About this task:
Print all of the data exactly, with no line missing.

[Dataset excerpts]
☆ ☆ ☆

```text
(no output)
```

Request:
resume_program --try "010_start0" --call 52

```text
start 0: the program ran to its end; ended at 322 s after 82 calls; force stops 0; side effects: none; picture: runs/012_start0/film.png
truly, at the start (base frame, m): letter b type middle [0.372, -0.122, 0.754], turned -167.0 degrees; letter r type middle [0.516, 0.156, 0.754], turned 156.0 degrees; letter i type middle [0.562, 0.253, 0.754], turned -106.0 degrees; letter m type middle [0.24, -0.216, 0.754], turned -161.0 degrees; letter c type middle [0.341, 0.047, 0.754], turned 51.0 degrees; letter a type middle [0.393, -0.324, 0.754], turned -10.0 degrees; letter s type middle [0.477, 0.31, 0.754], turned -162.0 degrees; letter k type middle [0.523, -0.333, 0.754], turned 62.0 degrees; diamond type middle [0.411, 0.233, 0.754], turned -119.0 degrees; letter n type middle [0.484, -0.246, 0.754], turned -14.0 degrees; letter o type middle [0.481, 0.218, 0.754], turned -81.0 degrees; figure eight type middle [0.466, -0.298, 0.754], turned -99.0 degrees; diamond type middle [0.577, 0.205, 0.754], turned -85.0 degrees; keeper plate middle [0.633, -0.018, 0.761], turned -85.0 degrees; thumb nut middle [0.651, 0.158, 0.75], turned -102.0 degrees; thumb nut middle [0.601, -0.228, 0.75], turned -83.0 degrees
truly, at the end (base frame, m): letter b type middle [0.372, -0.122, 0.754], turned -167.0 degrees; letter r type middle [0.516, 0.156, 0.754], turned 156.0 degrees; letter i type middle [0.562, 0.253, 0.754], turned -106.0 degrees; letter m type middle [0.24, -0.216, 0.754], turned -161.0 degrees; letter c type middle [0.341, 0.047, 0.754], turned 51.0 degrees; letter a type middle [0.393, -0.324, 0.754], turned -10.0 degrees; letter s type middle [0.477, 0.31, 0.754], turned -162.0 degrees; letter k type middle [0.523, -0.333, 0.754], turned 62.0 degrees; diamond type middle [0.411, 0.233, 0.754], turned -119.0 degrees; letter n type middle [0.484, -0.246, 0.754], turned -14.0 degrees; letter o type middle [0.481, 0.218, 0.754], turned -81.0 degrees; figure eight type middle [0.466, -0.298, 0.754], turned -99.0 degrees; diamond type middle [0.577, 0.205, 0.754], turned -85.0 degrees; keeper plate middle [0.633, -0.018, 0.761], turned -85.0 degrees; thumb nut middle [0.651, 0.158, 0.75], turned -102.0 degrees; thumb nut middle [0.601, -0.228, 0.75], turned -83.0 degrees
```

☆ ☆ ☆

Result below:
```text
(no output)
```

Request:
resume_program --try "010_start0" --call 52

```text
start 0: the program ran to its end; ended at 322 s after 82 calls; force stops 0; side effects: none; picture: runs/012_start0/film.png
truly, at the start (base frame, m): letter b type middle [0.372, -0.122, 0.754], turned -167.0 degrees; letter r type middle [0.516, 0.156, 0.754], turned 156.0 degrees; letter i type middle [0.562, 0.253, 0.754], turned -106.0 degrees; letter m type middle [0.24, -0.216, 0.754], turned -161.0 degrees; letter c type middle [0.341, 0.047, 0.754], turned 51.0 degrees; letter a type middle [0.393, -0.324, 0.754], turned -10.0 degrees; letter s type middle [0.477, 0.31, 0.754], turned -162.0 degrees; letter k type middle [0.523, -0.333, 0.754], turned 62.0 degrees; diamond type middle [0.411, 0.233, 0.754], turned -119.0 degrees; letter n type middle [0.484, -0.246, 0.754], turned -14.0 degrees; letter o type middle [0.481, 0.218, 0.754], turned -81.0 degrees; figure eight type middle [0.466, -0.298, 0.754], turned -99.0 degrees; diamond type middle [0.577, 0.205, 0.754], turned -85.0 degrees; keeper plate middle [0.633, -0.018, 0.761], turned -85.0 degrees; thumb nut middle [0.651, 0.158, 0.75], turned -102.0 degrees; thumb nut middle [0.601, -0.228, 0.75], turned -83.0 degrees
truly, at the end (base frame, m): letter b type middle [0.372, -0.122, 0.754], turned -167.0 degrees; letter r type middle [0.516, 0.156, 0.754], turned 156.0 degrees; letter i type middle [0.562, 0.253, 0.754], turned -106.0 degrees; letter m type middle [0.24, -0.216, 0.754], turned -161.0 degrees; letter c type middle [0.341, 0.047, 0.754], turned 51.0 degrees; letter a type middle [0.393, -0.324, 0.754], turned -10.0 degrees; letter s type middle [0.477, 0.31, 0.754], turned -162.0 degrees; letter k type middle [0.523, -0.333, 0.754], turned 62.0 degrees; diamond type middle [0.411, 0.233, 0.754], turned -119.0 degrees; letter n type middle [0.484, -0.246, 0.754], turned -14.0 degrees; letter o type middle [0.481, 0.218, 0.754], turned -81.0 degrees; figure eight type middle [0.466, -0.298, 0.754], turned -99.0 degrees; diamond type middle [0.577, 0.205, 0.754], turned -85.0 degrees; keeper plate middle [0.633, -0.018, 0.761], turned -85.0 degrees; thumb nut middle [0.651, 0.158, 0.75], turned -102.0 degrees; thumb nut middle [0.601, -0.228, 0.75], turned -83.0 degrees
```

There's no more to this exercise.